Here is a close-up of the Doubting Thomas scene; the next close-up is one of several delightful musician images that occur throughout many of the Kettlethorpe glass pieces:
Note the richness of the colors in the 600+ year old glass: gold-golds, cobalt blues; the care taken in depicting the manches or exaggerated sleeve-lengths then-fashionable on the musicians. Of particular interest is the process by which the yellow/gold color of glass was made:
Mr. Plumb tells me that the yellow to orange tones here were produced by ...using the stain to colour robes, hair etc. Yellow-stain became known in Europe from the early 14thC - its first dated use is in Normandy. It was used in a window in York Minster in the early 14thC and it rapidly became a tool of the glass painter since it obviated the need to cut a small piece of yellow pot-metal glass each time and it allowed even difficult shapes to be easily depicted
Here is another example of Kettlethorpe glass at Messingham -- the Harrowing of Hell, again featuring architectural motifs, musicians (fiddling whilst Hell burns?!) and vivid colours.
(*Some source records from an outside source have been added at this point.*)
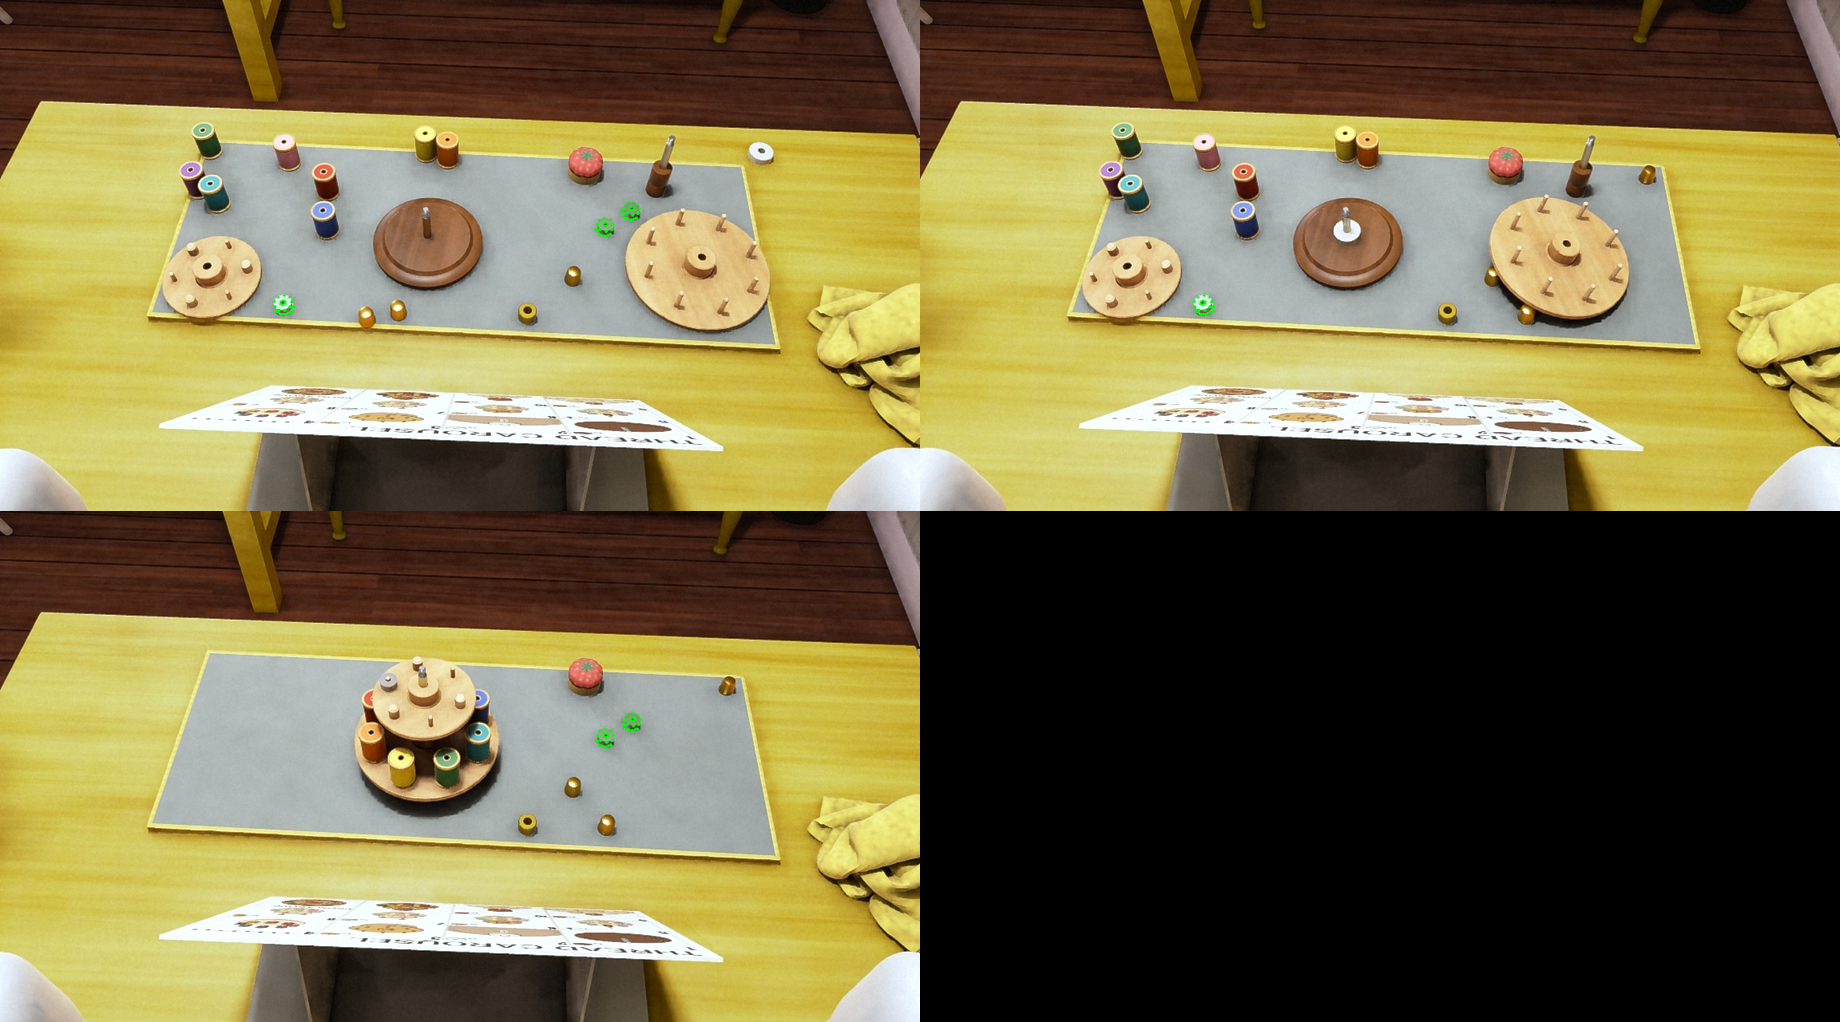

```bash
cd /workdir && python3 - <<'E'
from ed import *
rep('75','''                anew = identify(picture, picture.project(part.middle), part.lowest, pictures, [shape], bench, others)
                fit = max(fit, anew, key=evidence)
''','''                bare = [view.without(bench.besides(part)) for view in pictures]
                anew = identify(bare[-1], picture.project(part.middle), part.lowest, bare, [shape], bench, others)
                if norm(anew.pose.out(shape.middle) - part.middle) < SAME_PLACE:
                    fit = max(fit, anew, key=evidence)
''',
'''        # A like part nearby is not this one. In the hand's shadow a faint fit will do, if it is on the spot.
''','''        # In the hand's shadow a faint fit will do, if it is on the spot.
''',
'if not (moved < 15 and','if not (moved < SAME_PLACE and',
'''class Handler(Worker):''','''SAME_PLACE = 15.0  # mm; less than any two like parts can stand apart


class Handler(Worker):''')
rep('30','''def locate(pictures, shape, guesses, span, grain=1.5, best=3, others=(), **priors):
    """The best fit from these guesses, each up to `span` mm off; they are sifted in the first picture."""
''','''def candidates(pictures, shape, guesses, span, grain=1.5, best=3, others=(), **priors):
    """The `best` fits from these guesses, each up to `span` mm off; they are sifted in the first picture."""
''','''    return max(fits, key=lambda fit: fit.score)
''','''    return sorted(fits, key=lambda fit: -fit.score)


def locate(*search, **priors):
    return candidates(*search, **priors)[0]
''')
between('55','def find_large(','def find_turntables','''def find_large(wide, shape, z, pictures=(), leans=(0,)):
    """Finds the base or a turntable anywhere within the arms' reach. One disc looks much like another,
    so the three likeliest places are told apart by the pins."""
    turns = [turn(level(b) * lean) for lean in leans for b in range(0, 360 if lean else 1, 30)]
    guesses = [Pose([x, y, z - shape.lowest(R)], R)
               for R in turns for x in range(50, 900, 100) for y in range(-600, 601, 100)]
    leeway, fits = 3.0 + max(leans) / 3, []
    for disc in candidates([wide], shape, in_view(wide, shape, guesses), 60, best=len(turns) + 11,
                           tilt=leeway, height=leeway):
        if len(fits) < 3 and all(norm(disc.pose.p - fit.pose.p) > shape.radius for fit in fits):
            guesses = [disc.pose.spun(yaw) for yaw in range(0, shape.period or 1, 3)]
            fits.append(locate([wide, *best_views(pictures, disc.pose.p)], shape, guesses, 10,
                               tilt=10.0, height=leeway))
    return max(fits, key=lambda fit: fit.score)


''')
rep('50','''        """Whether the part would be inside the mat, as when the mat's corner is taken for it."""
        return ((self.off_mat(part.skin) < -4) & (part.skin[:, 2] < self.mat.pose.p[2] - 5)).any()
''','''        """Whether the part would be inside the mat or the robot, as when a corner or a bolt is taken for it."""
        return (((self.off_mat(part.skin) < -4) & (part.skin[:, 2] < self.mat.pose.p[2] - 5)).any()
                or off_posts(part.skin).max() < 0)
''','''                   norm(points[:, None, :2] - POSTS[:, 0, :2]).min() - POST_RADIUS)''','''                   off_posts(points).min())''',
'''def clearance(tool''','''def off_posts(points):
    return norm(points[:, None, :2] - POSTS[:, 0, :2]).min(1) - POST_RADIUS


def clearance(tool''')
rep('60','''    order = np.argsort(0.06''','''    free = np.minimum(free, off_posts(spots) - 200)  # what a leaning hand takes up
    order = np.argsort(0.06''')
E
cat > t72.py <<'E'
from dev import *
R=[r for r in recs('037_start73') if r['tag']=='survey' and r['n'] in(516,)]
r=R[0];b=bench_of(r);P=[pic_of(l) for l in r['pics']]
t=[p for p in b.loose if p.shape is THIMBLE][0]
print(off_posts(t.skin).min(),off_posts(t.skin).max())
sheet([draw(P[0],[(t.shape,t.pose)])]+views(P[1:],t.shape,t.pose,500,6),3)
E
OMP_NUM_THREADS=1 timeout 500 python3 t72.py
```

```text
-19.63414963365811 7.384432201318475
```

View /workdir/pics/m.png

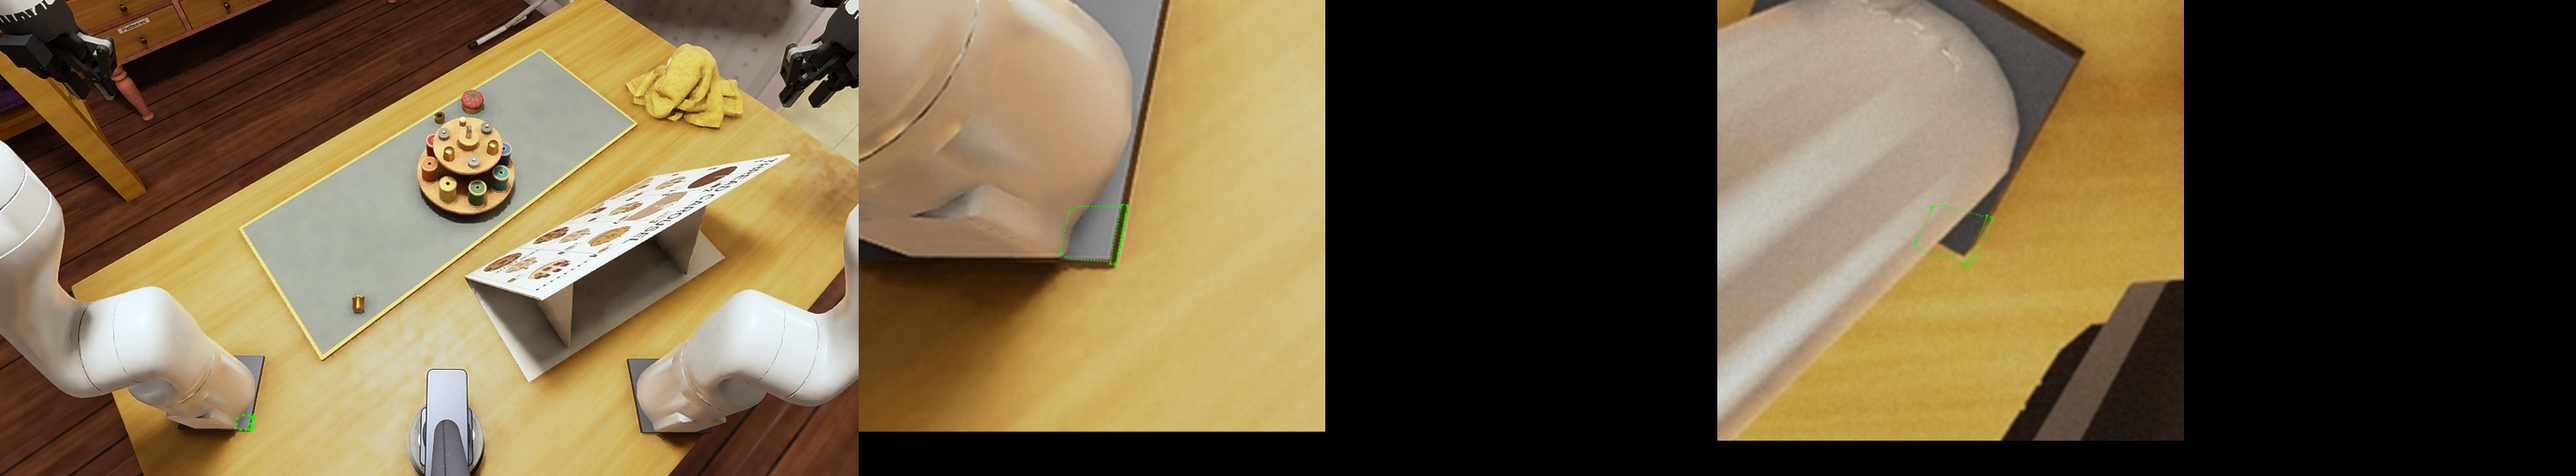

Detail from The Harrowing... with more musicians!
Finally, we have this image of St. John and his Eagle.
UPDATE: Below is a photo Roger took of what is apparently the sole remnant of interior carved decorative stonework from the medieval church at Kettlethorpe, as referenced above. It is a corbel of an angel holding a shield with the English royal arms and dates from the 15th century. Thus did Katherine's descendants work to remind everyone who entered the church just how closely allied were the Swynfords with the royal family.